On a recent trip to Egypt with a delegation of national security experts and journalists we had the opportunity to meet with senior-level Egyptian security officials, as well as several members of the country’s various religious and civil society movements. The message being disseminated in the Western press about Egypt is contrary to the reality on the ground.

A recent Los Angeles Times article repeats the accusation that Egypt’s response to terrorism is in fact the reason Egypt is in such trouble. This narrative has become entrenched in some circles of the US foreign policy establishment. To quote directly from the article, “…some U.S. officials warn that the Egyptian actions may alienate civilians and spur anti-American sentiment.”

The inference is that the al-Qaeda-affiliated political movement known as the Muslim Brotherhood (MB), ousted from government, continues to be the most important “civilian” political entity in the Arab world’s most populous nation and that the MB is a legitimate political actor. This is despite the Brotherhood being removed as a result of what may have been the largest popular democratic revolt in history, with tens of millions of anti-Brotherhood protesters flooding the streets in the summer of 2013 in rejection of the Brotherhood’s theocratic regime.

Having spent an extensive amount of time in Egypt since the removal of President Morsi last June, I can say with confidence that “anti-American sentiment” is currently at a dangerously high level, but not for the reasons many in the press cite.  The animosity stems from America’s policies of not backing the Egyptian people and their war on terrorism.

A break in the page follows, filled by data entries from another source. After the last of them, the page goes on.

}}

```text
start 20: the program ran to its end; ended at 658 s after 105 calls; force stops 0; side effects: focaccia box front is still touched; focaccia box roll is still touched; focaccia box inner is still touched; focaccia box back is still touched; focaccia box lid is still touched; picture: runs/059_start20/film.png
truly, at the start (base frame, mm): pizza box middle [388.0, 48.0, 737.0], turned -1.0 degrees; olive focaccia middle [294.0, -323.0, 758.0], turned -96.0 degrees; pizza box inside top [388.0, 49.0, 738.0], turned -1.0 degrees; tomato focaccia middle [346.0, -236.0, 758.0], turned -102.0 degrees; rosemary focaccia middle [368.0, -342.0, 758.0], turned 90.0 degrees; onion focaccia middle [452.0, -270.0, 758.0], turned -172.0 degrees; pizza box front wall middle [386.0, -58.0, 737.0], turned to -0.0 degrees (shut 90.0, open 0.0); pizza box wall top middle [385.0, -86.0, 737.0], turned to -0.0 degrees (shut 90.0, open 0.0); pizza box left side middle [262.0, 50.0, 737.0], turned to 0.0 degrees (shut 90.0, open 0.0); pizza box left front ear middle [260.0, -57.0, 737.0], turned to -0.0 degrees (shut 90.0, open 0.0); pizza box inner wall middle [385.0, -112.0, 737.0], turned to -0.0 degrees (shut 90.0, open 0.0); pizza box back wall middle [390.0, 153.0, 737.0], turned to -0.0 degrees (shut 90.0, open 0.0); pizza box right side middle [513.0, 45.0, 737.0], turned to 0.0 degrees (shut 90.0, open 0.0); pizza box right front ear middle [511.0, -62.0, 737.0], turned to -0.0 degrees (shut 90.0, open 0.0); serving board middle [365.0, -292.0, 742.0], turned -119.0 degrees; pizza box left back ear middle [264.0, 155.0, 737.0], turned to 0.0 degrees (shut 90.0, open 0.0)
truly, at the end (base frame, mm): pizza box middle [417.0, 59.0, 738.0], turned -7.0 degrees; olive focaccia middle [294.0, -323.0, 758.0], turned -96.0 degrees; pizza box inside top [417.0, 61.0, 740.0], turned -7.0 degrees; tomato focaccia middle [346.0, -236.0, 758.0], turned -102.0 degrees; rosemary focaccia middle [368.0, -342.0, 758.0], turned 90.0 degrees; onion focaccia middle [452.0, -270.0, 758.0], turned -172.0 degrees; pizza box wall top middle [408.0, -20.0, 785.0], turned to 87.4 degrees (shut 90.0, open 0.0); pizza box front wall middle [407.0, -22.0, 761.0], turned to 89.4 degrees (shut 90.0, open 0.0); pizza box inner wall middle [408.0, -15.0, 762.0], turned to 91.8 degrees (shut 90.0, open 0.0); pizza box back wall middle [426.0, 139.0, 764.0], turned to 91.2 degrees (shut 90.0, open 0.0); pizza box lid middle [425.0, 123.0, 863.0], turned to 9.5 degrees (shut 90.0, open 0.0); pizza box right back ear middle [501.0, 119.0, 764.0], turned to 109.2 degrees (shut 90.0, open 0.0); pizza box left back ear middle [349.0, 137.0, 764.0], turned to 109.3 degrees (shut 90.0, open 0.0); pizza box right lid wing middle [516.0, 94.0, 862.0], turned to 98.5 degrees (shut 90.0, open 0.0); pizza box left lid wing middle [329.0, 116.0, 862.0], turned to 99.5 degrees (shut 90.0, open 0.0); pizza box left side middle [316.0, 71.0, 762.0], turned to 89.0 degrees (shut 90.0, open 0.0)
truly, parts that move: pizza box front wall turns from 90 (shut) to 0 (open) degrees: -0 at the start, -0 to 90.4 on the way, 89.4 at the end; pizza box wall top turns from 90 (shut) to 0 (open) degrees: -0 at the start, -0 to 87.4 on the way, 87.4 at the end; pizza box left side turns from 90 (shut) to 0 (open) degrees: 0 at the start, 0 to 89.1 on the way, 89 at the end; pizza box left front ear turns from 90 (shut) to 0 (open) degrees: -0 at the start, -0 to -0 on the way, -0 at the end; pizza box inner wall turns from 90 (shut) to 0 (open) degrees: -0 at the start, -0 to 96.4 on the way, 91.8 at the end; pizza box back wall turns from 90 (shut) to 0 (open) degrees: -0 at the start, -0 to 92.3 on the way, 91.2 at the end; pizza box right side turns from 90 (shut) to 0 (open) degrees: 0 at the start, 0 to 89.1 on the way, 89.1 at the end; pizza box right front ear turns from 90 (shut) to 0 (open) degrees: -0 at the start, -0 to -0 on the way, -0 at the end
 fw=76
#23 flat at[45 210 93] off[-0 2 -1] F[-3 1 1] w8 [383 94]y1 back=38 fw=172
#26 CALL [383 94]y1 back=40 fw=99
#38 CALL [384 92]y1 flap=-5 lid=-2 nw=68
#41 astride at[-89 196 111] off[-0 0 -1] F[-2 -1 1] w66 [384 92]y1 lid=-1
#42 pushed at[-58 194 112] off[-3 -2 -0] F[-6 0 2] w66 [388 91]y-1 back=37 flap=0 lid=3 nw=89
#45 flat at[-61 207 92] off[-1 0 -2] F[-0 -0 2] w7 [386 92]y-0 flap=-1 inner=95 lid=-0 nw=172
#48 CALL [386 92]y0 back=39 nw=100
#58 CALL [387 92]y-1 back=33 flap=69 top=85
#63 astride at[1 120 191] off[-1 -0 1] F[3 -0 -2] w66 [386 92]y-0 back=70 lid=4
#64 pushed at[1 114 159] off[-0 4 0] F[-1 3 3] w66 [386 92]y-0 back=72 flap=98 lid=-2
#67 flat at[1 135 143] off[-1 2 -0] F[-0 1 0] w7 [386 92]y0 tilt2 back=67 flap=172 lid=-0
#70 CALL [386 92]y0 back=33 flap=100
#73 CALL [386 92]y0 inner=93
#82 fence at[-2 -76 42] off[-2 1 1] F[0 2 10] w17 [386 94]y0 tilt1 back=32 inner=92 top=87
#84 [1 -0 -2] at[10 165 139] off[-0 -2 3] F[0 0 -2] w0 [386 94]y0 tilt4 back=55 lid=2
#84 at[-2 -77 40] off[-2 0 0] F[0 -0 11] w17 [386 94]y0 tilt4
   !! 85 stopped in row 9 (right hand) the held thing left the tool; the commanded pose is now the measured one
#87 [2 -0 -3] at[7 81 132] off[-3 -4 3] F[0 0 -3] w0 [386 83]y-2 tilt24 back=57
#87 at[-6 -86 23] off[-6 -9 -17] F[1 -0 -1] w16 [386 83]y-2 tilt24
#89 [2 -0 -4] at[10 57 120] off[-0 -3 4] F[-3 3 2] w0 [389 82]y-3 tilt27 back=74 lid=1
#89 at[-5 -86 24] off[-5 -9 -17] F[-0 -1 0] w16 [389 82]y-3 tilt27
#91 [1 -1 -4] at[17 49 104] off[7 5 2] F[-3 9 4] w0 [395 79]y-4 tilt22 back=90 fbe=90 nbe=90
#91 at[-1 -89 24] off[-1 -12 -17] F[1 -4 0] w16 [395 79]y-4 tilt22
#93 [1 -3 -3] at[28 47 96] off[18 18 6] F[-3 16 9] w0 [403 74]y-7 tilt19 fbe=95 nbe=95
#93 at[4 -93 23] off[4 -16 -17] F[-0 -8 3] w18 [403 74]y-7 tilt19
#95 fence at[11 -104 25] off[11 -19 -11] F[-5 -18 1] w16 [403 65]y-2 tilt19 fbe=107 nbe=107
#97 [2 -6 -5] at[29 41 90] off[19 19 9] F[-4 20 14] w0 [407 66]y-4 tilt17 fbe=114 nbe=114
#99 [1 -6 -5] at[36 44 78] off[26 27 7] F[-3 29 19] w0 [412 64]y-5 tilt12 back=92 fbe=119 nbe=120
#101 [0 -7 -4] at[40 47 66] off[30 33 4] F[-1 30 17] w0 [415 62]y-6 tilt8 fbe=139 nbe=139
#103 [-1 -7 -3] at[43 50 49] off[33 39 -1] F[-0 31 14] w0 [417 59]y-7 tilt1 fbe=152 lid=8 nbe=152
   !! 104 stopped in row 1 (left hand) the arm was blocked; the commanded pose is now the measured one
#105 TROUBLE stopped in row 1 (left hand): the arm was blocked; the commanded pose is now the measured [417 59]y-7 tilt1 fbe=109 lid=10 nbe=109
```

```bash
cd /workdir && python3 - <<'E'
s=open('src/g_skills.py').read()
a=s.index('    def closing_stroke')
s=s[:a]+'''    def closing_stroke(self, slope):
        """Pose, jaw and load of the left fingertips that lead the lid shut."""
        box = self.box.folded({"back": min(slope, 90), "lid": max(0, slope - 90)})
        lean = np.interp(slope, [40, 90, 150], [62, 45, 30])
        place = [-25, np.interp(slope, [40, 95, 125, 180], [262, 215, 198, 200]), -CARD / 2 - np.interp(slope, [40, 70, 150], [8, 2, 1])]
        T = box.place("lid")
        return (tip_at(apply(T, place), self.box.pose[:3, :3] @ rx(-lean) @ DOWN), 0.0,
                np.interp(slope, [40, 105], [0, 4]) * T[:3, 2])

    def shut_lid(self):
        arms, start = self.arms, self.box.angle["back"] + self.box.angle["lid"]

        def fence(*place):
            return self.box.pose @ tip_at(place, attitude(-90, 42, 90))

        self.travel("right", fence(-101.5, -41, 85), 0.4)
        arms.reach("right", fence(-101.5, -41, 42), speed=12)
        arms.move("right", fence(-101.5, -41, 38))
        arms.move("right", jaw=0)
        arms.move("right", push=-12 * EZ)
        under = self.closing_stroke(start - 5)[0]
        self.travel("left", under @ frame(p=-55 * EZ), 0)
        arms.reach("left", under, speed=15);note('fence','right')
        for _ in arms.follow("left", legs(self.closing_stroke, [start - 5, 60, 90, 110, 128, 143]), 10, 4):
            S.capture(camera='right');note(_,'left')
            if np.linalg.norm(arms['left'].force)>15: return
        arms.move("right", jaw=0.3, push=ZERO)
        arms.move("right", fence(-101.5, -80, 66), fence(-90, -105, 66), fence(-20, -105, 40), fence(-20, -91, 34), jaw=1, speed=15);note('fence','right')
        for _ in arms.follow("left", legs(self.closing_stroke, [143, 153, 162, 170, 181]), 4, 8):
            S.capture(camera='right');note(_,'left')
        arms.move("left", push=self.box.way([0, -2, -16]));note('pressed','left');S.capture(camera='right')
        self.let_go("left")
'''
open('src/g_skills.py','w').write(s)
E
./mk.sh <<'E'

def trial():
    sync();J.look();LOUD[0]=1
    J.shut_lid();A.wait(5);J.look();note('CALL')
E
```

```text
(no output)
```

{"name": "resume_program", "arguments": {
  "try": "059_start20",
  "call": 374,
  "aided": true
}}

On our recent trip, members of Egypt’s civil society, that very backbone which any future democratic polity must be built on, asked us why Washington is supporting terrorism and not supporting the Egyptian people and military in their fight against terrorism. Many everyday Egyptians simply don’t understand why the U.S. cannot perceive the political reality on the ground. Egyptians are facing a counterinsurgency war in their very backyard — on Friday, an Egyptian soldier was killed by a suicide bomber in the Sinai and a policeman was killed and four more wounded by an explosion in Cairo.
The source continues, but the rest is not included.